After the fun morning, and headache still increasing, my mom decided to take advantage of me being home to get her MAJOR shopping done....the KMart and grocery shopping, which managed to fill my ENTIRE SUV from top to bottom! Then I got home and marinated some steaks, did up some garlic vegetables, made a potatoe salad, and made dinner for the folks...still with headache. I then have watered the yard, straightened up my room, cleaned the kitty boxes all over the house, did the dishes, and have finally taken a bath....all STILL with the fucking headache!!! I think I am having sinus pressure from allergies so I am going to take medication tonight and hopefully that will work.

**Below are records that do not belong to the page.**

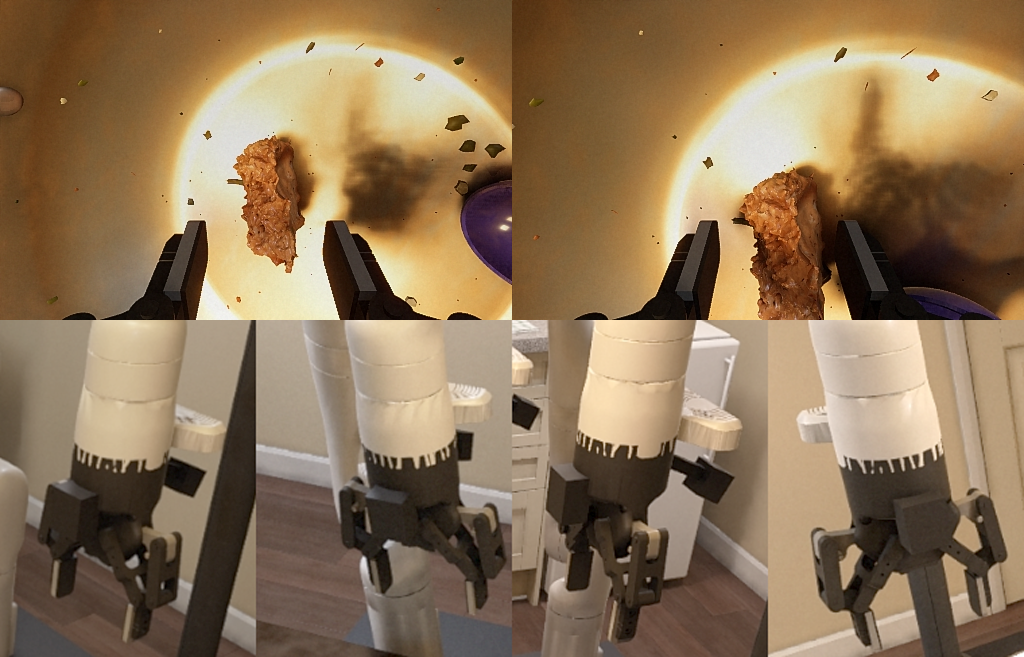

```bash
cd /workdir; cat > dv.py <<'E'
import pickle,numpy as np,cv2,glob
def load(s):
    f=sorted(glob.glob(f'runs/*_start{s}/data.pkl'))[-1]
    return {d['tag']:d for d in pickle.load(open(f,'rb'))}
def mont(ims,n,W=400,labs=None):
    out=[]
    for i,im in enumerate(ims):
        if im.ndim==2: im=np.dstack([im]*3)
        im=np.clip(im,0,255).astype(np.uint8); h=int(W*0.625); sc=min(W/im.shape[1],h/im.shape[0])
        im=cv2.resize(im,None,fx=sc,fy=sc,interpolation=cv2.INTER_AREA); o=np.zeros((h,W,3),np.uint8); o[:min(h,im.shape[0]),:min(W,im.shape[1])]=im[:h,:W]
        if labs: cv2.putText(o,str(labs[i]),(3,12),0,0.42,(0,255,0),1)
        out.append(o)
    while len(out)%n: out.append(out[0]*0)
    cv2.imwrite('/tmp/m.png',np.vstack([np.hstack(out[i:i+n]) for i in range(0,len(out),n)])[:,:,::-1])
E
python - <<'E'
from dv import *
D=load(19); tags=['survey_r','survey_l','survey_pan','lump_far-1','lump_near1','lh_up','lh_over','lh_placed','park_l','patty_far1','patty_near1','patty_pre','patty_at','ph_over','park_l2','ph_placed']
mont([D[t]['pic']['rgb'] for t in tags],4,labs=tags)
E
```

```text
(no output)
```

Oh, and I believe that the July 4th get together is going to happen. Dylan and I will go and get the address for the park and get the invites out this week. It will be good to see everybody!!!!!

Sunday, June 23, 2002

Thank you Dylan for the new pictures.....

Bad cat day....

So I awaken to find out that my one black and white kitty, Tiny Mite, is not doing well. He doesn't want to eat anything, wants to be left alone (which is not unusual for him) and the front of his mouth looks swollen...I am thinking a bad tooth but I can't get close enough to tell. So, I am pampering him ( boiled chicken and rice and then pureed it for him) and am giving him some time so I can take a look at him. Now I am trying to type and have Boogie Monster on my lap...and that only happens when he is in trouble and needs his mama for comfort and protection....haven't figured out what he has done yet. He is a real babe, but thinks that he needs to show you his love by biting you...doesn't work for me.

Anyways, had a great time with my mom on Friday after work. I came home and we did Petsmart and Petco shopping, then went to Media Play and bought her a whole bunch of new books and I got a few new books and three new cd's....."The X-cutioners", "Peter Gabriel's Last Temptation of Christ", and "Korn".....I can already hear Jeffy and Scotty groaning. Also, I have discovered that ever since "coming out" to my mom about being a witch, I am always getting approached in book stores by other folks about it and having great conversations. While in the check out line a VERY attractive blonde chick, probably in her late 30's or early 40's started asking if I was in a coven or a solitary practioner, have I ever read anything by Scott Cunningham (that is the author who actually pointed me in the correct direction) as he is her favorite author, have I read this that and the other...blah blah blah....which my mom was just amazed over. I have also discoverd that my Saturn Vue is a talk show piece....I have now had three men, all in different weeks and at different locations, actually stop me in a parking lot to talk to me about my Vue, the beautiful color, do I really love it, have I ever owned another Saturn....blah blah blah. So, I now officially own a "conversation starter"....FUCKING YEAH!!!